Dagli scritti della Beata Maria Alessandrina Maria da Costa

La mia anima vide Gesù scendere la scala e incamminarsi verso l’Orto.
Sul pianerottolo stava la mamma, avvolta in un manto, con gli occhi lacrimosi. Fissava Gesù che stava allontanandosi. Triste separazione!
Gesù ben sapeva che poche ore più tardi lei avrebbe voluto prenderlo tra le braccia, curargli le ferite. Ma non avrebbe potuto dargli neppure un lieve conforto con le sue dolci parole di madre.
Già un poco distanziato, Gesù si voltò a fissarla nuovamente, come per darle un altro addio. Ella fissava il suo Gesù dalla cima della scala. Gesù scomparve, ma rimasero sempre uniti. Vidi gli sguardi addolorati della mamma, quando ormai non scorgeva più il suo Gesù e vidi quanto il suo cuore santissimo lo seguiva, intuendo le sofferenze cui andava incontro.
Che unione di dolore e di amore!
Sento che tutto fugge lontano da me. E resterò completamente sola nell’Orto, nella più grande agonia! Fuggo verso la solitudine, per poter piangere in silenzio. Quante lacrime di sconfitta! Ad ogni passo che faccio, sono montagne che cadono su di me. Ad ogni passo, sento come se mi fermassi per riposare: l’anima è affaticata.
Tutto il cammino è spinoso (spiritualmente): grossi rami intrecciati di spine mi feriscono. Ansie e sete di amore si estendono a tutto il mondo. E la ricompensa per questo amore è fatta di spine tanto vive e penetranti, che mi avvolgono il cuore in un groviglio enorme.
Ma le fiamme d’amore che escono dal cuore superano le spine e si levano in alto. Fortificata da sforzi interiori, dagli sforzi dell’anima, cammino. La mia anima avanza verso l’Orto, trascinata dall’amore. Il cuore sta abbracciato strettamente a tutta la sofferenza.
Gesù, mansueto, con i suoi sguardi divini seguiva da lontano Giuda là in basso, di casa in casa, mentre concludeva la vendita. Al braccio portava la borsa con il denaro. Gesù tutto vedeva, ma nulla diceva ai suoi apostoli. Piangeva nascostamente. Li precedeva triste e silenzioso.
Io vidi che essi non si preoccupavano, né soffrivano per ciò che stava per accadere. Camminavano stanchi. Erano stanchi per le grandi meraviglie, per quanto avevano visto e udito da Gesù. Camminavano silenziosi, ma quanto diceva loro Gesù col suo silenzio! Come li amava, come parlava loro quel cuore divino, tanto oppresso dal dolore e dalla fatica! Appagati, seguivano il loro Maestro con tutta tranquillità.
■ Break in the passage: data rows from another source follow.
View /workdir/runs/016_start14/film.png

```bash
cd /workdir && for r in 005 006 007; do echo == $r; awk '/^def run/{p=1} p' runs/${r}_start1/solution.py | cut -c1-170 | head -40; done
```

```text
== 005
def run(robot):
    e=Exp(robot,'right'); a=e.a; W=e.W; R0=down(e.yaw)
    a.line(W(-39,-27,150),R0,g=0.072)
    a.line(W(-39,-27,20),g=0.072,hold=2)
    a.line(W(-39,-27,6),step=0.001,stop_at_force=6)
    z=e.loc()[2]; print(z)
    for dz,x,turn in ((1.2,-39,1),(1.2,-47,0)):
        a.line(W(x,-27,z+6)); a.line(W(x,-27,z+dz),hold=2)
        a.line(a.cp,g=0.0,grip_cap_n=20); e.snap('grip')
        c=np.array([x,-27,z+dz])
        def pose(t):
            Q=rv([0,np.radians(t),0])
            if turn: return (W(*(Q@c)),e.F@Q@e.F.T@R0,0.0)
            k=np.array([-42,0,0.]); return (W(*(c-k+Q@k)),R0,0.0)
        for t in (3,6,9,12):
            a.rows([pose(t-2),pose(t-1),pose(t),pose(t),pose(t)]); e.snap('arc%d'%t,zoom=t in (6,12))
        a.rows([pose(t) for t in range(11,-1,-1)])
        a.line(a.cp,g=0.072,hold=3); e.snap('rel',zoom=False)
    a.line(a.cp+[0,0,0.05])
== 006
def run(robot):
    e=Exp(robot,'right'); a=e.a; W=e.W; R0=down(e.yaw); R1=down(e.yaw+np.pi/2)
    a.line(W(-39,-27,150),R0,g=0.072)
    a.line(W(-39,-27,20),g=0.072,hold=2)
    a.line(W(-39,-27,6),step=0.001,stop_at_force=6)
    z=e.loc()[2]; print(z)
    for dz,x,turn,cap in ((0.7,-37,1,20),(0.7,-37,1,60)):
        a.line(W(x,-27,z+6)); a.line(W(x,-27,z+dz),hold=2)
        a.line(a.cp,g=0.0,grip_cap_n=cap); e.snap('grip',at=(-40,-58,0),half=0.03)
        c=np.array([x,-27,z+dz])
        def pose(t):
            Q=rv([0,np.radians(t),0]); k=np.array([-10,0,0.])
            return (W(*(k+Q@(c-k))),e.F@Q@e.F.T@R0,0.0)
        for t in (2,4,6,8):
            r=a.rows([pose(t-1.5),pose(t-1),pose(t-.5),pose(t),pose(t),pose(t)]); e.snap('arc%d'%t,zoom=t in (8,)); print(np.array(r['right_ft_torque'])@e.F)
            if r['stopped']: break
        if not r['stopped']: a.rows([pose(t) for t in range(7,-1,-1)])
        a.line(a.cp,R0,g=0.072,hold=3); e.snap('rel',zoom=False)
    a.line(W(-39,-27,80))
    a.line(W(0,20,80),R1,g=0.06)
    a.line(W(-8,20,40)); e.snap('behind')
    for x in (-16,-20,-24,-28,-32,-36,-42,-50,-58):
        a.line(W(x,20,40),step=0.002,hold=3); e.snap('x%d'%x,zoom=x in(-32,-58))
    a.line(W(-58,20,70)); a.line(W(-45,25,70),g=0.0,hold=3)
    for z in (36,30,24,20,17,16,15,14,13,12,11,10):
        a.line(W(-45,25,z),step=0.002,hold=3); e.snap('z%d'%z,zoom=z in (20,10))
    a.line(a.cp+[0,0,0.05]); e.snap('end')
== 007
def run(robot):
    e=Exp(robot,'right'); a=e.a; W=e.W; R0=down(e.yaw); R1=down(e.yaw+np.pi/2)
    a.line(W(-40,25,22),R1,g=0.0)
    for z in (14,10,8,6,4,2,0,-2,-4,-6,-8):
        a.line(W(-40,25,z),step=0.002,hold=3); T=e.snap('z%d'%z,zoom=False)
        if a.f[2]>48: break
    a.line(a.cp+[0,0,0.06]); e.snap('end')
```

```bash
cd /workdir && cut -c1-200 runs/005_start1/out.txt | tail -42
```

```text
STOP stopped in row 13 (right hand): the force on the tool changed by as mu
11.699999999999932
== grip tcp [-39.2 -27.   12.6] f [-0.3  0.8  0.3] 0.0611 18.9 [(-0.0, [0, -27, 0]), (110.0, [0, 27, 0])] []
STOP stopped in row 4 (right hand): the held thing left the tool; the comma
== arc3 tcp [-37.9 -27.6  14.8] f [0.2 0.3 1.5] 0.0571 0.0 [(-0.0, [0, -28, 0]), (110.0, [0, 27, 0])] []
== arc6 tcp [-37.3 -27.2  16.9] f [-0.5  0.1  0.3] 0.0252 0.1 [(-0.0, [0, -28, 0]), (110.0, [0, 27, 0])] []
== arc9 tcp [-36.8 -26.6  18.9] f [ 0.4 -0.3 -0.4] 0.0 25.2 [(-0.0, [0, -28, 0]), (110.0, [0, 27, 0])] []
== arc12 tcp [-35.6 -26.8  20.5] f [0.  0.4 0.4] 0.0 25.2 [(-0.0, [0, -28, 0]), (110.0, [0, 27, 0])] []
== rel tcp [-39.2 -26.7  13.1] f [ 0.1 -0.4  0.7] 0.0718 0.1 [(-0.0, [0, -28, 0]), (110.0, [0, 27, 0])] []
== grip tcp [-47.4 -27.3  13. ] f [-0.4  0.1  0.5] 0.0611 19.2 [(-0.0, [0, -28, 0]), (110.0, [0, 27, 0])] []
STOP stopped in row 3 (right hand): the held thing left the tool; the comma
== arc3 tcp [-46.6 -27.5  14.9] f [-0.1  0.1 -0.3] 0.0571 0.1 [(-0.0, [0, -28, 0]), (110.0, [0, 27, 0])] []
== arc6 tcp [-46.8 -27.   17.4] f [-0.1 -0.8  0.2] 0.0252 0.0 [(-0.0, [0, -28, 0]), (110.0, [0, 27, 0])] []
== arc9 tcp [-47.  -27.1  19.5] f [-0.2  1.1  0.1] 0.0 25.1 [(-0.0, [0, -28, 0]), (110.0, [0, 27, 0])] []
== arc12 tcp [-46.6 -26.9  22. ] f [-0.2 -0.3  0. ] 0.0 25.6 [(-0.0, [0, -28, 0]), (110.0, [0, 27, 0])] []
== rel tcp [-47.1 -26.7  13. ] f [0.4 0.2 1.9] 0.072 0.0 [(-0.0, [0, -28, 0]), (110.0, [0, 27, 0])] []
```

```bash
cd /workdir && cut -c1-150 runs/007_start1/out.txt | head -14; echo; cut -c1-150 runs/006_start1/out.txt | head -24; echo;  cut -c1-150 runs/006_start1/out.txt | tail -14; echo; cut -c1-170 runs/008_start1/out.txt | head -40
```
Mentre Gesù camminava ansante, scorrevano gocce di sudore lungo tutto il suo corpo. Di tanto in tanto, si voltava a fissare la città, che restava là in fondo. I suoi sguardi divini scrutavano tutto, nonostante l’oscurità. E dal cuore gli usciva il dolce lamento: “Non bado alla tua ingratitudine: vado a morire per te”.
Gesù si inabissò nella sofferenza. Raccolse nel suo cuore tutta l’ingratitudine e la malvagità che vedeva. Quell’abisso di odio e di dolore accompagnò Gesù all’Orto. Gesù condusse me. Il cuore divino di Gesù si sentiva calpestato dall’umanità.
Vicino al suo, nella medesima sofferenza, vi era il cuore della mamma. Io sentivo come se il cuore di lei volasse verso Gesù, e la violenza del dolore trascinasse insieme al cuore tutte le vene del corpo.
Lungo il percorso mi attraversavano il cuore i sospiri e le lacrime della mamma. Non con gli occhi del corpo ma con quelli dell’anima la vedevo nell’atrio della sala della cena, con il santissimo volto tra le mani: la vedevo piangere di dolore. Sentivo come se io portassi la Madre addolorata dentro il mio cuore: come un tempo lei aveva portato Gesù nel suo grembo purissimo. Il mio cuore era il sacrario che la accolse con tutti i suoi dolori: così lei fu sacrario che accolse Gesù con tutta la sua vita, divina e umana. Con quale raccoglimento io la portavo!
Gesù stava per giungere all’Orto, e la mamma piangeva ancora. Gesù vedeva bene e sentiva le lacrime della sua mamma benedetta.
Trascinata da correnti d’amore, entrai nell’Orto. Vedevo i suoi ulivi. Vedevo il chiarore della luna, impallidito, e lo scintillio delle stelle, triste, come triste era il cuore divino di Gesù. Tutto appariva attraverso il fogliame, ma con mestizia tale che invitava solo al dolore, al silenzio, al raccoglimento.
Nell’oscurità degli ulivi, Gesù affrettò il passo: andò in un luogo appartato a pregare. Gli apostoli si addormentarono.
Vidi gli ulivi, quasi coprire Gesù con il loro fitto fogliame molto verde. Li vidi testimoni della sua sofferenza, come se di lui avessero compassione.
Nella solitudine, mi sentivo piegare le ginocchia per pregare. Orto di tristezza, Orto di agonia!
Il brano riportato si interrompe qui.